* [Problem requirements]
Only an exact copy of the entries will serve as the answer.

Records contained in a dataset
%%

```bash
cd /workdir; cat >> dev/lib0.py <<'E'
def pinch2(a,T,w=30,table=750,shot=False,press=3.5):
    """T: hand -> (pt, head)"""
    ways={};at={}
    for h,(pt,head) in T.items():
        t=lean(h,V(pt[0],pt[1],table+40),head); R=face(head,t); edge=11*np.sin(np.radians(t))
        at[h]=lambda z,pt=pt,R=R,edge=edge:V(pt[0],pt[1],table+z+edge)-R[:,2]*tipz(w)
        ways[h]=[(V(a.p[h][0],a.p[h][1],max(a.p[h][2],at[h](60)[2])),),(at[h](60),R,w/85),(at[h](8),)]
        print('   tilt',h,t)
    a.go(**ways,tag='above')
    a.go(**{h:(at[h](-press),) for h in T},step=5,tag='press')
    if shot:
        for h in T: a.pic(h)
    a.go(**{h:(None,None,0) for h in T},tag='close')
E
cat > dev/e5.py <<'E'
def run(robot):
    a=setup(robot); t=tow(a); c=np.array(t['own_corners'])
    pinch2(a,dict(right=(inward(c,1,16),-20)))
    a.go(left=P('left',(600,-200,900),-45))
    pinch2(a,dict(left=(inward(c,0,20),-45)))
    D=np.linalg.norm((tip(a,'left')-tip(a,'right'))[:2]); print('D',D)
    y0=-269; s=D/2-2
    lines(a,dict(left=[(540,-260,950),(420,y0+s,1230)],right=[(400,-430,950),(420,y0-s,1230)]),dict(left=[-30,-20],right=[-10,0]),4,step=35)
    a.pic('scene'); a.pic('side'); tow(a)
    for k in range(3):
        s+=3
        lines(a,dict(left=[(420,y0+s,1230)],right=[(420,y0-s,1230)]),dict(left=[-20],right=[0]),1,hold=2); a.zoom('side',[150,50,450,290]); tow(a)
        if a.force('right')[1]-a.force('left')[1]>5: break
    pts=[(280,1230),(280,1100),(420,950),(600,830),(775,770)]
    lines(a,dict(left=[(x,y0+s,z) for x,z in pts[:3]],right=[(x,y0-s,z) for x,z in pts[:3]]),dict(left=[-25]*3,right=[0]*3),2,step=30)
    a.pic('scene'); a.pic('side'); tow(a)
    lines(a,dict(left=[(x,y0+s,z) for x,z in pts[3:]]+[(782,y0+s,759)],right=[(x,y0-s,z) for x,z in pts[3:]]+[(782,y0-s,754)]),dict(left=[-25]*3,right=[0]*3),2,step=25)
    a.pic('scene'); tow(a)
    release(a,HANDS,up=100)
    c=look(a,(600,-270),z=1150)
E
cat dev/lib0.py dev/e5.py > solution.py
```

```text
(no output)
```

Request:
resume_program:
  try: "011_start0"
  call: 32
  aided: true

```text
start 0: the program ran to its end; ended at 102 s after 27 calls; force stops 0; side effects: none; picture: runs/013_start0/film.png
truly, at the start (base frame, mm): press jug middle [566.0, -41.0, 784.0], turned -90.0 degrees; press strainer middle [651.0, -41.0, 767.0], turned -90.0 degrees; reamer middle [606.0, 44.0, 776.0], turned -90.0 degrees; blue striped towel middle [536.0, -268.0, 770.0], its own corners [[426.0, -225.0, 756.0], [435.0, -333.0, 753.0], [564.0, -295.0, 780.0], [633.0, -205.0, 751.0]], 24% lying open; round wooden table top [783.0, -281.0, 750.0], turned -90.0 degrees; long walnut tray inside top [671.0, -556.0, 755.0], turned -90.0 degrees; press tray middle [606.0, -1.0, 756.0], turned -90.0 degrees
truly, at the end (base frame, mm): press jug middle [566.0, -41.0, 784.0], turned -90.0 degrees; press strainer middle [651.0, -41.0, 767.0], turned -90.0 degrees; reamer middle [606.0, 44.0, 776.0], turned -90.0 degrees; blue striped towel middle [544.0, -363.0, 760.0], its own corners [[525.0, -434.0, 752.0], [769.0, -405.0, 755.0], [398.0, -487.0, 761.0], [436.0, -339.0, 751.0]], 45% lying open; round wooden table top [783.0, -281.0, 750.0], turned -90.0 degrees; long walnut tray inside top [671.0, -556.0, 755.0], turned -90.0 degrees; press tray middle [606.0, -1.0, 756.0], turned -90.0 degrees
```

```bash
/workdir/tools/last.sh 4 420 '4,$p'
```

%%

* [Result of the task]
```bash
cd /workdir; cat >> dev/lib0.py <<'E'
def pinch2(a,T,w=30,table=750,shot=False,press=3.5):
    """T: hand -> (pt, head)"""
    ways={};at={}
    for h,(pt,head) in T.items():
        t=lean(h,V(pt[0],pt[1],table+40),head); R=face(head,t); edge=11*np.sin(np.radians(t))
        at[h]=lambda z,pt=pt,R=R,edge=edge:V(pt[0],pt[1],table+z+edge)-R[:,2]*tipz(w)
        ways[h]=[(V(a.p[h][0],a.p[h][1],max(a.p[h][2],at[h](60)[2])),),(at[h](60),R,w/85),(at[h](8),)]
        print('   tilt',h,t)
    a.go(**ways,tag='above')
    a.go(**{h:(at[h](-press),) for h in T},step=5,tag='press')
    if shot:
        for h in T: a.pic(h)
    a.go(**{h:(None,None,0) for h in T},tag='close')
E
cat > dev/e5.py <<'E'
def run(robot):
    a=setup(robot); t=tow(a); c=np.array(t['own_corners'])
    pinch2(a,dict(right=(inward(c,1,16),-20)))
    a.go(left=P('left',(600,-200,900),-45))
    pinch2(a,dict(left=(inward(c,0,20),-45)))
    D=np.linalg.norm((tip(a,'left')-tip(a,'right'))[:2]); print('D',D)
    y0=-269; s=D/2-2
    lines(a,dict(left=[(540,-260,950),(420,y0+s,1230)],right=[(400,-430,950),(420,y0-s,1230)]),dict(left=[-30,-20],right=[-10,0]),4,step=35)
    a.pic('scene'); a.pic('side'); tow(a)
    for k in range(3):
        s+=3
        lines(a,dict(left=[(420,y0+s,1230)],right=[(420,y0-s,1230)]),dict(left=[-20],right=[0]),1,hold=2); a.zoom('side',[150,50,450,290]); tow(a)
        if a.force('right')[1]-a.force('left')[1]>5: break
    pts=[(280,1230),(280,1100),(420,950),(600,830),(775,770)]
    lines(a,dict(left=[(x,y0+s,z) for x,z in pts[:3]],right=[(x,y0-s,z) for x,z in pts[:3]]),dict(left=[-25]*3,right=[0]*3),2,step=30)
    a.pic('scene'); a.pic('side'); tow(a)
    lines(a,dict(left=[(x,y0+s,z) for x,z in pts[3:]]+[(782,y0+s,759)],right=[(x,y0-s,z) for x,z in pts[3:]]+[(782,y0-s,754)]),dict(left=[-25]*3,right=[0]*3),2,step=25)
    a.pic('scene'); tow(a)
    release(a,HANDS,up=100)
    c=look(a,(600,-270),z=1150)
E
cat dev/lib0.py dev/e5.py > solution.py
```

```text
(no output)
```

Request:
resume_program:
  try: "011_start0"
  call: 32
  aided: true

```text
start 0: the program ran to its end; ended at 102 s after 27 calls; force stops 0; side effects: none; picture: runs/013_start0/film.png
truly, at the start (base frame, mm): press jug middle [566.0, -41.0, 784.0], turned -90.0 degrees; press strainer middle [651.0, -41.0, 767.0], turned -90.0 degrees; reamer middle [606.0, 44.0, 776.0], turned -90.0 degrees; blue striped towel middle [536.0, -268.0, 770.0], its own corners [[426.0, -225.0, 756.0], [435.0, -333.0, 753.0], [564.0, -295.0, 780.0], [633.0, -205.0, 751.0]], 24% lying open; round wooden table top [783.0, -281.0, 750.0], turned -90.0 degrees; long walnut tray inside top [671.0, -556.0, 755.0], turned -90.0 degrees; press tray middle [606.0, -1.0, 756.0], turned -90.0 degrees
truly, at the end (base frame, mm): press jug middle [566.0, -41.0, 784.0], turned -90.0 degrees; press strainer middle [651.0, -41.0, 767.0], turned -90.0 degrees; reamer middle [606.0, 44.0, 776.0], turned -90.0 degrees; blue striped towel middle [544.0, -363.0, 760.0], its own corners [[525.0, -434.0, 752.0], [769.0, -405.0, 755.0], [398.0, -487.0, 761.0], [436.0, -339.0, 751.0]], 45% lying open; round wooden table top [783.0, -281.0, 750.0], turned -90.0 degrees; long walnut tray inside top [671.0, -556.0, 755.0], turned -90.0 degrees; press tray middle [606.0, -1.0, 756.0], turned -90.0 degrees
```

```bash
/workdir/tools/last.sh 4 420 '4,$p'
```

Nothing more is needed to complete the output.